鋳造について
当生産技術コンサルティング業務に関連し、ロストワックス部品を扱う企業がありますので、若干、ロストワックス(Lost wax)について、ご紹介することにしました。
ロストワックスを簡単に説明すると、金型で製作した部品形状にワックス(ろう)を流し入れて模型を作ります。その模型を耐火材でコーティングした後、加熱してワックスを溶かします(脱ろう)。これを鋳型として、溶かした金属を流し鋳造する製法のことを「ロストワックス製法」と言います。
その特徴を一言でいうと、複雑な形状や、精密さを求める製品の製作が可能となることです。ロストワックス製法は、流し込む金属に制限がありません。また、硬度の高いものや、ねばりのあるものなど、機械加工が難しい材質でも容易に製作できます。機械加工と比較して、端面形状、薄肉など、設計的な自由度が向上します。
砂型鋳造と比較すると、寸法精度の高い素材を提供できますし、寸法精度が高いため、機械加工の工数および取り代量を削減でき、コストパフォーマンスが高いことも大きな特徴となります。
ロストワックスの工程を順に説明すると下記のようになります。
①金型作成
ワックス模型を作成するための金型を作成します。
②ワックス模型作成
金型を使用し射出成型にてワックス模型を作成します。
③ワックス組立
ワックス模型を鋳造方案に従い組立てます。組み立てたものはツリーと呼ばれます。
④鋳型製作
ツリーをスラリー(セラミックを含んだ液体)に浸漬し、液切りした後、乾燥する前にセラミックの砂をふりかけます。

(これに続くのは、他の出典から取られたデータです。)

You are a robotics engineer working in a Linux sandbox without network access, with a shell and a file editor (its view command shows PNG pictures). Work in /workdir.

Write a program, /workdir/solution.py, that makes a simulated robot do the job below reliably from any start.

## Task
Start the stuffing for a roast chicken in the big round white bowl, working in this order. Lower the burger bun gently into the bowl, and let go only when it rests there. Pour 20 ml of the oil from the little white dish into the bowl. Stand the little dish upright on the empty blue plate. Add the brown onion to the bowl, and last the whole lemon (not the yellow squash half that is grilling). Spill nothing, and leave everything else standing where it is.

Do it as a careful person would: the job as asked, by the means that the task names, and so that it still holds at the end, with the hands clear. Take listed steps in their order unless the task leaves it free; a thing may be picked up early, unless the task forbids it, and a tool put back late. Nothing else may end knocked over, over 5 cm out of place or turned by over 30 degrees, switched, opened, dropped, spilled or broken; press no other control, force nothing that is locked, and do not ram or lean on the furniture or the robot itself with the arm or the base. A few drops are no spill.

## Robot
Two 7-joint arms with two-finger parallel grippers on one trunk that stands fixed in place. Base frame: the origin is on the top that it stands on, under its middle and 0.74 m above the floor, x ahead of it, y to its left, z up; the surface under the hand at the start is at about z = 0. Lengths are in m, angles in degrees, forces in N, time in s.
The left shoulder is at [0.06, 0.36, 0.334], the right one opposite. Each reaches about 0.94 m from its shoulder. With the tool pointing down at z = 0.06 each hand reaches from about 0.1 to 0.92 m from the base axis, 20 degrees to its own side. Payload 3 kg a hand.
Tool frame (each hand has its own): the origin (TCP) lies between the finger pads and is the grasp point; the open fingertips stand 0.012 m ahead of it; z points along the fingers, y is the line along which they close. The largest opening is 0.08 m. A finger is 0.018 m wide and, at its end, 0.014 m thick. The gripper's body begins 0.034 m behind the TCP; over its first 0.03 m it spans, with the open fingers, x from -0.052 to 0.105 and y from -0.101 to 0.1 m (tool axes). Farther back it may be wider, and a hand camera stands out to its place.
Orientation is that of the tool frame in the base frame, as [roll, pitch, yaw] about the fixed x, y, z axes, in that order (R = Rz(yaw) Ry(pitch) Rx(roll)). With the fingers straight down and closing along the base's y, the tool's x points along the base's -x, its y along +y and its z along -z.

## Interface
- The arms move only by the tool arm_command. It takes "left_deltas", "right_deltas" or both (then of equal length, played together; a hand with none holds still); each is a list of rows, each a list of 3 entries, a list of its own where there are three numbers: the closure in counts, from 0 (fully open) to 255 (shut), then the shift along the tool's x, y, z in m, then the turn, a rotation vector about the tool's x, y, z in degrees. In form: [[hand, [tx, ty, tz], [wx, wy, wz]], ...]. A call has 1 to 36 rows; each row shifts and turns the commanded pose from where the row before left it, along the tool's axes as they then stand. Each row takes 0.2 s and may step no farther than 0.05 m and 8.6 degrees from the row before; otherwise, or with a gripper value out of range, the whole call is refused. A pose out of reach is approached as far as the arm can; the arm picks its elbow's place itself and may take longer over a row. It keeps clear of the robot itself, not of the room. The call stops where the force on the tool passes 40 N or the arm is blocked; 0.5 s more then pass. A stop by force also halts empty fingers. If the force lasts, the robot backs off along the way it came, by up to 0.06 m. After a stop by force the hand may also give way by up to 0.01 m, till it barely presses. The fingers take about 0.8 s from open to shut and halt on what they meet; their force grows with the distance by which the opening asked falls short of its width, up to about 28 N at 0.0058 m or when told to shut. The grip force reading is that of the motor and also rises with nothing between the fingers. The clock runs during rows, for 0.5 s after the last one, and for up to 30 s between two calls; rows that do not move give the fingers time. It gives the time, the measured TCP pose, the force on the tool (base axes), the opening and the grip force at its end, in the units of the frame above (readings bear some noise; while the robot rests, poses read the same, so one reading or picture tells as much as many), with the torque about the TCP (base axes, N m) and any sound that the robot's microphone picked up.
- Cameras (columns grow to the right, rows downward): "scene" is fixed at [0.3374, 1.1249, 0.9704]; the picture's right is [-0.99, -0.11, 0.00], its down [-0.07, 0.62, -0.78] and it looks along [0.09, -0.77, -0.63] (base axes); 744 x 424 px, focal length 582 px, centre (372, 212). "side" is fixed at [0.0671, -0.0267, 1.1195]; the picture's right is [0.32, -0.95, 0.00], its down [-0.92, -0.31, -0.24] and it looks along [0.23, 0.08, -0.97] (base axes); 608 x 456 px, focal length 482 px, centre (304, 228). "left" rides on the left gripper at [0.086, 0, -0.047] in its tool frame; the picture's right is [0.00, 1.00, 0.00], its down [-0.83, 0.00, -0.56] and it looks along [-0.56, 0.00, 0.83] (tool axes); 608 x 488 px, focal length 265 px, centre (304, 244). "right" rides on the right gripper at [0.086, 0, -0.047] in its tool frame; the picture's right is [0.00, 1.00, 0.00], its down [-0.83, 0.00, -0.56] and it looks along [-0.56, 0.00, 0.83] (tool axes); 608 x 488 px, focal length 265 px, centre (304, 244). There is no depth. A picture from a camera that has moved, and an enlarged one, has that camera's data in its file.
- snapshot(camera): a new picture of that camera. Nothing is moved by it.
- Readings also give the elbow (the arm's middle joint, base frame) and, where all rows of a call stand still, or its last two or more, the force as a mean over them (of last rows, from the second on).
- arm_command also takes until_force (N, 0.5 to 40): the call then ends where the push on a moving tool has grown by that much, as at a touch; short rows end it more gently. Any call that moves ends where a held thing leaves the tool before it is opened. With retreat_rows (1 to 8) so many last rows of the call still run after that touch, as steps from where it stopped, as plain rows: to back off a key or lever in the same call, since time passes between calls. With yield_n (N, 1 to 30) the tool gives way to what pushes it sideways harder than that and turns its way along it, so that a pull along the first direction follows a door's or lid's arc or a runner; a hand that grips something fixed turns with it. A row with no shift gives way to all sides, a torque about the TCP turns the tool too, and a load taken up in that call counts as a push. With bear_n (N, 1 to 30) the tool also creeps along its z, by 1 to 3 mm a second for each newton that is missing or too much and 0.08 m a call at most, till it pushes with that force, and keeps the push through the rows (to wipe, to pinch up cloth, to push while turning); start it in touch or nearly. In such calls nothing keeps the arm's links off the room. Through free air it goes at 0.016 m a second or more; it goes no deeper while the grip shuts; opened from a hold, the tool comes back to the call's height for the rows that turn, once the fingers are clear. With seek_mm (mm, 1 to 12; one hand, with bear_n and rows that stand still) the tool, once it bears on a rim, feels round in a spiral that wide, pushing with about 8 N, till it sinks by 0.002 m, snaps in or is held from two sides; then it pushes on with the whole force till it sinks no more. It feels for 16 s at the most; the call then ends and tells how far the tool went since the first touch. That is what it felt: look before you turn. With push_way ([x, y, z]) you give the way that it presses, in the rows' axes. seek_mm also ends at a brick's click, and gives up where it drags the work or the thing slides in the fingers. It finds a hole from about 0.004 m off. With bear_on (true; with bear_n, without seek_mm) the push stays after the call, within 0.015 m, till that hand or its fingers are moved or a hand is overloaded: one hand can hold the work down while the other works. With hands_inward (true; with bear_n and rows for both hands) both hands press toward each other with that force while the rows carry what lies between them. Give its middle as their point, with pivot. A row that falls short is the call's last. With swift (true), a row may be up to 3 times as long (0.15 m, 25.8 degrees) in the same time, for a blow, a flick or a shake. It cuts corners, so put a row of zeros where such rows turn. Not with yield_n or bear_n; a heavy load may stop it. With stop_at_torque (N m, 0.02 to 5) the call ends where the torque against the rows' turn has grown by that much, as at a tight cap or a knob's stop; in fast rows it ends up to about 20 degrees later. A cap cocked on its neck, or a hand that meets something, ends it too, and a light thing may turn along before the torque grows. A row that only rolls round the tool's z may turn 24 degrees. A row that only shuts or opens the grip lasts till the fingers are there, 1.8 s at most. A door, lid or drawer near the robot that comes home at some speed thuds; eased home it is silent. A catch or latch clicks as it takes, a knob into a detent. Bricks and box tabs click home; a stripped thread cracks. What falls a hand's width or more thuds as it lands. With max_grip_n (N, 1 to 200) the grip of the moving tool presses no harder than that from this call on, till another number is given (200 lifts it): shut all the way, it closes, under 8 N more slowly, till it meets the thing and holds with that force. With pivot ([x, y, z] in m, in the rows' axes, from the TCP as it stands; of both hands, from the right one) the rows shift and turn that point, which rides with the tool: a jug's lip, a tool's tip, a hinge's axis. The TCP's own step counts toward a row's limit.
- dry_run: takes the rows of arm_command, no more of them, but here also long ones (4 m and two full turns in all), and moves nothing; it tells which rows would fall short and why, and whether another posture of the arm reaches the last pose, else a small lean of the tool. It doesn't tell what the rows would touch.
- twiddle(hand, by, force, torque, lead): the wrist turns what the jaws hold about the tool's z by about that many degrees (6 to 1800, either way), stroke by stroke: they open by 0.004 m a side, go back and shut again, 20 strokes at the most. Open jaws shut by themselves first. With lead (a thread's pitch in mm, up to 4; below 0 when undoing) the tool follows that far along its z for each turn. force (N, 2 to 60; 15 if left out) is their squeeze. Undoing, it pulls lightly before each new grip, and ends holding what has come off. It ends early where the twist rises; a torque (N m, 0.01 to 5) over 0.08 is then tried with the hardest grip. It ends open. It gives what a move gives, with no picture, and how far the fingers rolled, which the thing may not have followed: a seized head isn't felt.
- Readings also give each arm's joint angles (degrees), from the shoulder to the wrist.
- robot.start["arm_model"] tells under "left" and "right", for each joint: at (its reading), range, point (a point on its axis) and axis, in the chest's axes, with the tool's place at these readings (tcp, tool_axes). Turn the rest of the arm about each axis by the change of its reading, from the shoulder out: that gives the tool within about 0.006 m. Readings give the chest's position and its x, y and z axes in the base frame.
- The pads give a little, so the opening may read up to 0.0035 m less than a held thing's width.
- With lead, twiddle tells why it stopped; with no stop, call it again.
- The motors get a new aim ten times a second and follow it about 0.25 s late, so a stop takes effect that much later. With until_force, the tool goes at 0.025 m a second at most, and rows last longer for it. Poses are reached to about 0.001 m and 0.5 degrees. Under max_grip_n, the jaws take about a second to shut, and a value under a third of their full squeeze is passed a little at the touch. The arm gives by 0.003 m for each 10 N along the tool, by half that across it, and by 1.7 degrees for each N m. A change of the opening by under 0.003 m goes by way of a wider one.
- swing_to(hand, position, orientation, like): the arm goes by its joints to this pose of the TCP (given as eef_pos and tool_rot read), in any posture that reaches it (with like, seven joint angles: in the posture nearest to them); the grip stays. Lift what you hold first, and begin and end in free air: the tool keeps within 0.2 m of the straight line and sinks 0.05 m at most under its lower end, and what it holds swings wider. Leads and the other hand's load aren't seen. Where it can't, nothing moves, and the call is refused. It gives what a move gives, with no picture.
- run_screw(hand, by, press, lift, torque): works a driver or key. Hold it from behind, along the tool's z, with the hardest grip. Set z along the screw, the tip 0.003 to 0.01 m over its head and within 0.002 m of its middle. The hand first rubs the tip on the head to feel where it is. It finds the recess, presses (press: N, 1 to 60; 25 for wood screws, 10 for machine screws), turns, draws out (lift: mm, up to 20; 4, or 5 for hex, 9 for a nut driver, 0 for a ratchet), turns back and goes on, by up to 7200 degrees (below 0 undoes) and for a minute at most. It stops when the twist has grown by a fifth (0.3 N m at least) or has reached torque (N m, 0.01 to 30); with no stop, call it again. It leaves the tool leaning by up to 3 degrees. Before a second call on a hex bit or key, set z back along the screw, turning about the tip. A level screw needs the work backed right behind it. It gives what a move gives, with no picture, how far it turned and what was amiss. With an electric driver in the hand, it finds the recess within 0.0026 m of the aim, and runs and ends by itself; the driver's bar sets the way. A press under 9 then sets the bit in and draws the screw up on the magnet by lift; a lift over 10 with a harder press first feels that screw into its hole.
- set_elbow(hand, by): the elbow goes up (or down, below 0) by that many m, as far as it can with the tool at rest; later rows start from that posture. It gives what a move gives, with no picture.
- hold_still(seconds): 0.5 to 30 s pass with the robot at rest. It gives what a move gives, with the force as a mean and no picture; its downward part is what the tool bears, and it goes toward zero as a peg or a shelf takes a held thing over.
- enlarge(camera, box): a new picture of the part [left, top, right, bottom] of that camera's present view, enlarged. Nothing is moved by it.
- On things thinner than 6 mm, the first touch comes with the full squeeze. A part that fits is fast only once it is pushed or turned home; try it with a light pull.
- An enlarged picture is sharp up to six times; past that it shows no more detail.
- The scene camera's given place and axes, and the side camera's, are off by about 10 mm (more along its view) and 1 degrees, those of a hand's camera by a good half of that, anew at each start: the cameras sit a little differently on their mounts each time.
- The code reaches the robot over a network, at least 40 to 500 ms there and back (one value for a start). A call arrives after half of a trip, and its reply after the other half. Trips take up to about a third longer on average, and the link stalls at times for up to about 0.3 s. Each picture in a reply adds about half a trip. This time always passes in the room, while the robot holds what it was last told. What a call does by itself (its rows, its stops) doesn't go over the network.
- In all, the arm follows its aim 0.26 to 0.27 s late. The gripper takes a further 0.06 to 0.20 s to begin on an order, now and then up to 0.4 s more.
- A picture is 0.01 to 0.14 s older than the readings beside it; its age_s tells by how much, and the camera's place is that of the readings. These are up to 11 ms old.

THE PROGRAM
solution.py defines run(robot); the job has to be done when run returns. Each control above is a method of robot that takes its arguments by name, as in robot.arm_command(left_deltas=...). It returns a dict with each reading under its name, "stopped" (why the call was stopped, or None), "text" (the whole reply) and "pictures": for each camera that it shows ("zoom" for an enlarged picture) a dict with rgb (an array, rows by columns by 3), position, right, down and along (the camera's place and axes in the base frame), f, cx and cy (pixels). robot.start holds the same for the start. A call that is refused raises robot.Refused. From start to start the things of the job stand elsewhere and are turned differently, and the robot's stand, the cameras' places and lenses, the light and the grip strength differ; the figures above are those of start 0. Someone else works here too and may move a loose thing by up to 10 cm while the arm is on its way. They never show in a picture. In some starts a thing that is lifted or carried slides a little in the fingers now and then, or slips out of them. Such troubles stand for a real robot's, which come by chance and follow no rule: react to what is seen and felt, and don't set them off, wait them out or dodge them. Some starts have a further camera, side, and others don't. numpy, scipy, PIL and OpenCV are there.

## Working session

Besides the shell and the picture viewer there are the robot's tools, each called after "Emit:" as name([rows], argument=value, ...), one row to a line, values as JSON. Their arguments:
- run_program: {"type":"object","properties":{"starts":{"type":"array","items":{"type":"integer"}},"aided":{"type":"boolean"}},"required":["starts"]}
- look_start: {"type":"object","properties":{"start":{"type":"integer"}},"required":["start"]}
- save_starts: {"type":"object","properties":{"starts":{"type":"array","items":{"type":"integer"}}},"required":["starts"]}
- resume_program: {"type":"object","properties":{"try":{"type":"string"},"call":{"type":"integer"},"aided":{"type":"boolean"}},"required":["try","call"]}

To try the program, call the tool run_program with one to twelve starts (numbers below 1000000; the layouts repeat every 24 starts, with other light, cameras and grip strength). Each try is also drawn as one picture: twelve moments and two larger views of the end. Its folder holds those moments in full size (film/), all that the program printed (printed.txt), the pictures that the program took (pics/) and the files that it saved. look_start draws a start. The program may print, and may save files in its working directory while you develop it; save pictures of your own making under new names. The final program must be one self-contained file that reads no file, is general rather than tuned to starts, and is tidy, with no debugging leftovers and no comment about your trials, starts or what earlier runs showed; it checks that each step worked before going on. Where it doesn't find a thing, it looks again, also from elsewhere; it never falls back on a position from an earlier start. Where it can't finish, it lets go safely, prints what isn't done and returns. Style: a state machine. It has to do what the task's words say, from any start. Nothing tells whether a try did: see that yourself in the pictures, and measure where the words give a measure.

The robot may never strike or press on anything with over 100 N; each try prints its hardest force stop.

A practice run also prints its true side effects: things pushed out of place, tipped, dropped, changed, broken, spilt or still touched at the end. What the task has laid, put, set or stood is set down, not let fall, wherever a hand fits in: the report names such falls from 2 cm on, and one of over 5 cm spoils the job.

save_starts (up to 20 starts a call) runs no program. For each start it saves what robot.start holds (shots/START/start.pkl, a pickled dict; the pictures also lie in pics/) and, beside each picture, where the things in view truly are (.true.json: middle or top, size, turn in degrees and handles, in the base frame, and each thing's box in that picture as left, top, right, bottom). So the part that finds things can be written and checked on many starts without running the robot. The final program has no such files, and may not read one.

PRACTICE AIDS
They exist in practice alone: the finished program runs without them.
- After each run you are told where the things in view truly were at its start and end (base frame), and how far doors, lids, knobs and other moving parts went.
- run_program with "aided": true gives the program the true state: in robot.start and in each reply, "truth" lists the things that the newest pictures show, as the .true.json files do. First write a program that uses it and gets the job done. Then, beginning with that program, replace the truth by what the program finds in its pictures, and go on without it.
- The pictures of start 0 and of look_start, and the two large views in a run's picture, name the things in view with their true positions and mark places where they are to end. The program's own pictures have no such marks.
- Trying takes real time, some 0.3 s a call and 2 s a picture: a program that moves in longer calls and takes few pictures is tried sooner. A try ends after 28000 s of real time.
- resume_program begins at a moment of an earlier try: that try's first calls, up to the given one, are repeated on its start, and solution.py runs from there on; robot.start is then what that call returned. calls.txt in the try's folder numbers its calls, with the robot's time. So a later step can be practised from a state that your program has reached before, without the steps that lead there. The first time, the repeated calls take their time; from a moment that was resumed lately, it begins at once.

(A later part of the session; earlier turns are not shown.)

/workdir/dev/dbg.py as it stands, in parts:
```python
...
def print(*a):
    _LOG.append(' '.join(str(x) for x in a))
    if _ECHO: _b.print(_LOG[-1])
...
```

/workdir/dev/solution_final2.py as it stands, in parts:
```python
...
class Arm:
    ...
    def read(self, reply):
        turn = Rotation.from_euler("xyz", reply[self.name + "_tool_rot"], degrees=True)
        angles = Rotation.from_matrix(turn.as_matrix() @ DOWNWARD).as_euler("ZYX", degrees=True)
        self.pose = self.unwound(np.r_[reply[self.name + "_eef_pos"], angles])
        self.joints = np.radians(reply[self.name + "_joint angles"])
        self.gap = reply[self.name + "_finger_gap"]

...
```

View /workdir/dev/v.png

この作業を繰り返すことにより、セラミックを積層し、鋳型を製作します。
⑤脱ろう
鋳型を圧力釜に入れ、中のワックスのみを溶かし出します。
⑥鋳型焼成
焼結させ強度を上げるために鋳型を焼成します。
⑦鋳造
溶かした金属を鋳型に流し込みます。
⑧型バラシ
鋳型を除去します。
⑨切断
ツリーから製品を切断します。
⑩仕上げ
切断面をベルト等で仕上げします。
⑪検査
製品のキズや歪みを検査し、修正します。
以上、ロストワックス製法は、一見、一般の金属部品量産加工工程と比較すると、手間がかかり、コストパフォーマンスも劣るように感じられますが、製品(部品)の要求仕様(形状、精度、特性)、対応数量に照らして考えると、メリットの多い製法となる場合も多々あります。